©Jaimee Todd 2012
Last week I found out that the legendary Lenox Lounge of Harlem will be closing its doors for good at the end of this month. I was shocked; it was just a few months ago that I took this picture and now to hear that it will be shuttered forever makes me so sad. This latest victim of gentrification adds insult to the injury of watching Cake Man Raven close up his legendary store in Brooklyn just a few weeks before. Eerily enough, I shot the facade of that place over a year ago for my first Brooklyn photography commission.

©Jaimee Todd 2012
Even as I was finishing up that project, my favorite West Indian restaurant in Boerum Hill, Stir It Up, had shut down too. I loved going there; besides the fact that the food was beyond delicious, I had a warm rapport with the owner and every time I would come to visit, she would fix me a plate of my usual stew chicken with rice and peas and special ice tea without me even having to ask. I also loved people from the neighborhood stroll in and order their fix for takeout and chatted about the latest neighborhood gossip. While I never got confirmation that the restaurant closed because of rising rents, I can’t help but suspect that it fell prey to the rising cost of operating a business in Brooklyn.
Sigh.

My favorite meal at the long gone Stir It Up.
©Jaimee Todd 2012
It’s scary that these places are evaporating at the rate that they are. Gentrification is spreading through Brooklyn and Harlem like kudzu. While I always welcome diversity, I shudder at how so many historic landmarks and neighborhood strongholds are fading away, taking with them the original flavor and character of these legendary areas. In their place, I see eyesores like chain stores and Applebees restaurants that just make the block feel vapid and awash in sameness. I’m afraid to even imagine what these areas will look like ten years from now. In addition to the change in flavor of the neighborhoods, lifelong residents of Brooklyn and Harlem are displaced and pushed further out to more remote parts of the city and Long Island. When I lived in Harlem several years ago, I remember overhearing a lifelong resident complain about the cost of rent there and lament about how, if he had to do it all over again, he could never afford to live in the “New Harlem.”

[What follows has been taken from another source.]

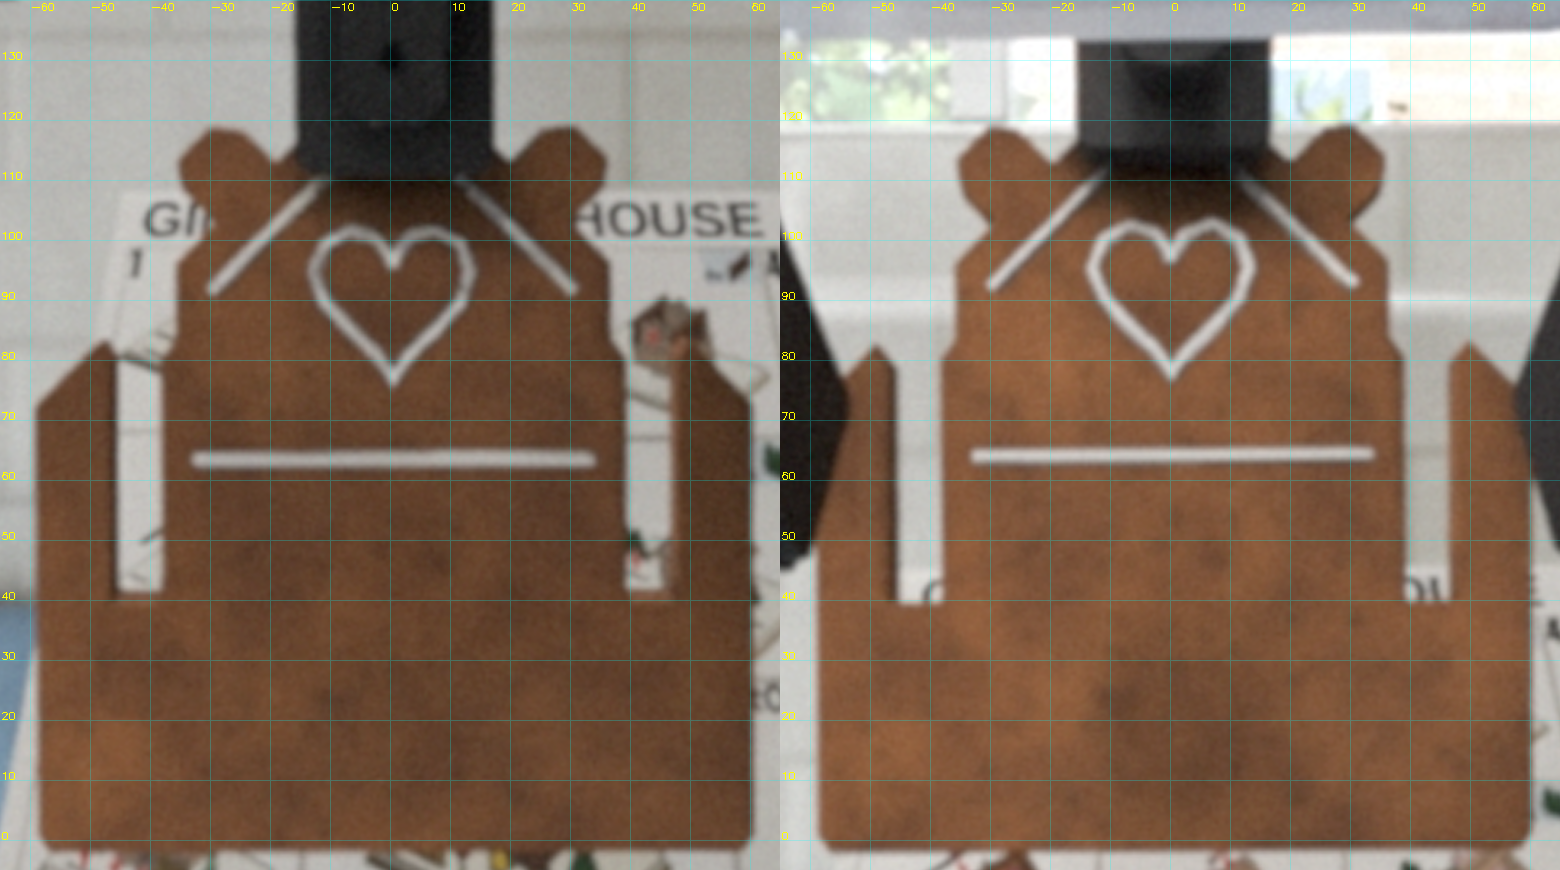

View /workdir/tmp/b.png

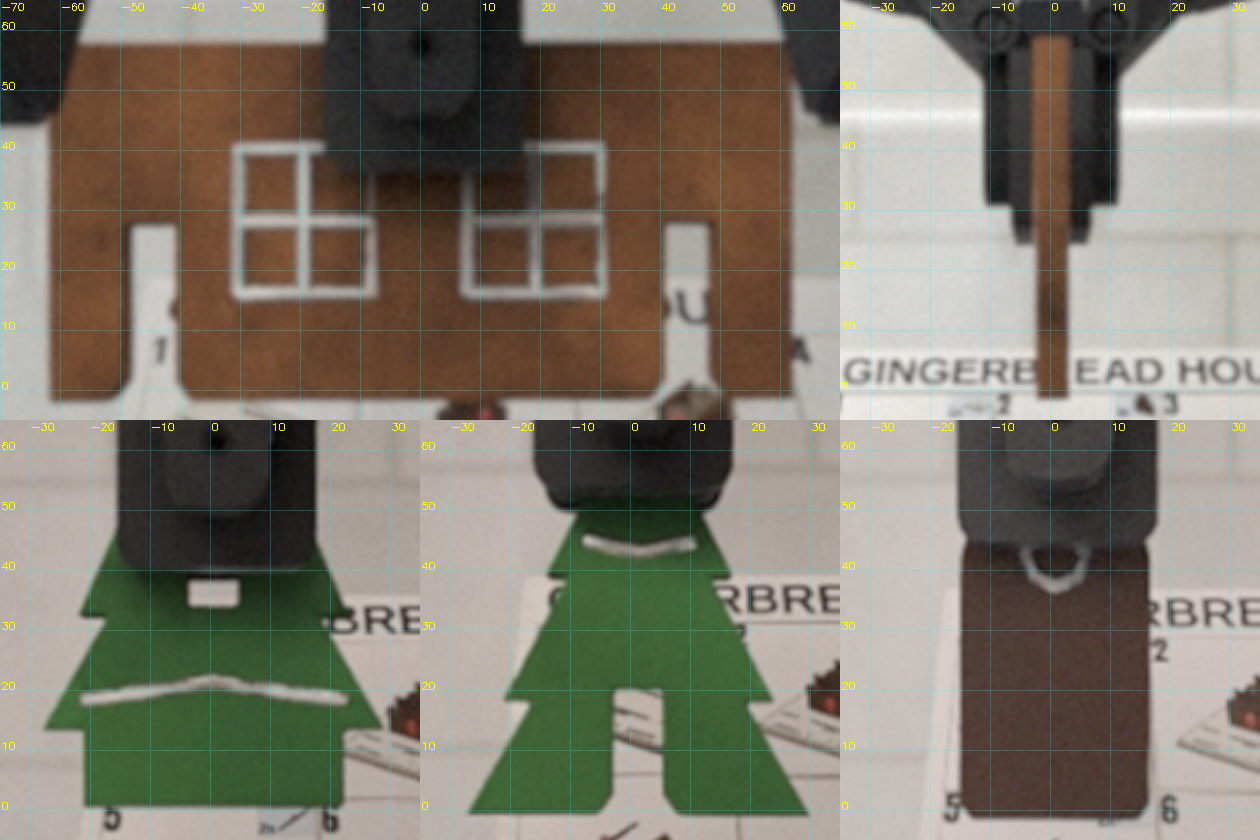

It seems like gentrification has become a runaway train but I’m determined to capture the great icons of Harlem and Brooklyn before they are lost to the past. It’s a bittersweet endeavor and I hate to say that I have a head start on a few places already, but it’s crucial to immortalize them. My hope is that by photographing these places and their stories, I can call attention to their significance and generate dialogue and action that will force people to re-examine the costs of gentrification.
I’m keeping my eyes peeled for more stories to say, but if YOU know of places in Harlem and Brooklyn that are losing their battle to gentrification, please let me know by contacting me atjaimee@jaimeetodd.com and I will be sure to photograph that place and get its story.
More to come.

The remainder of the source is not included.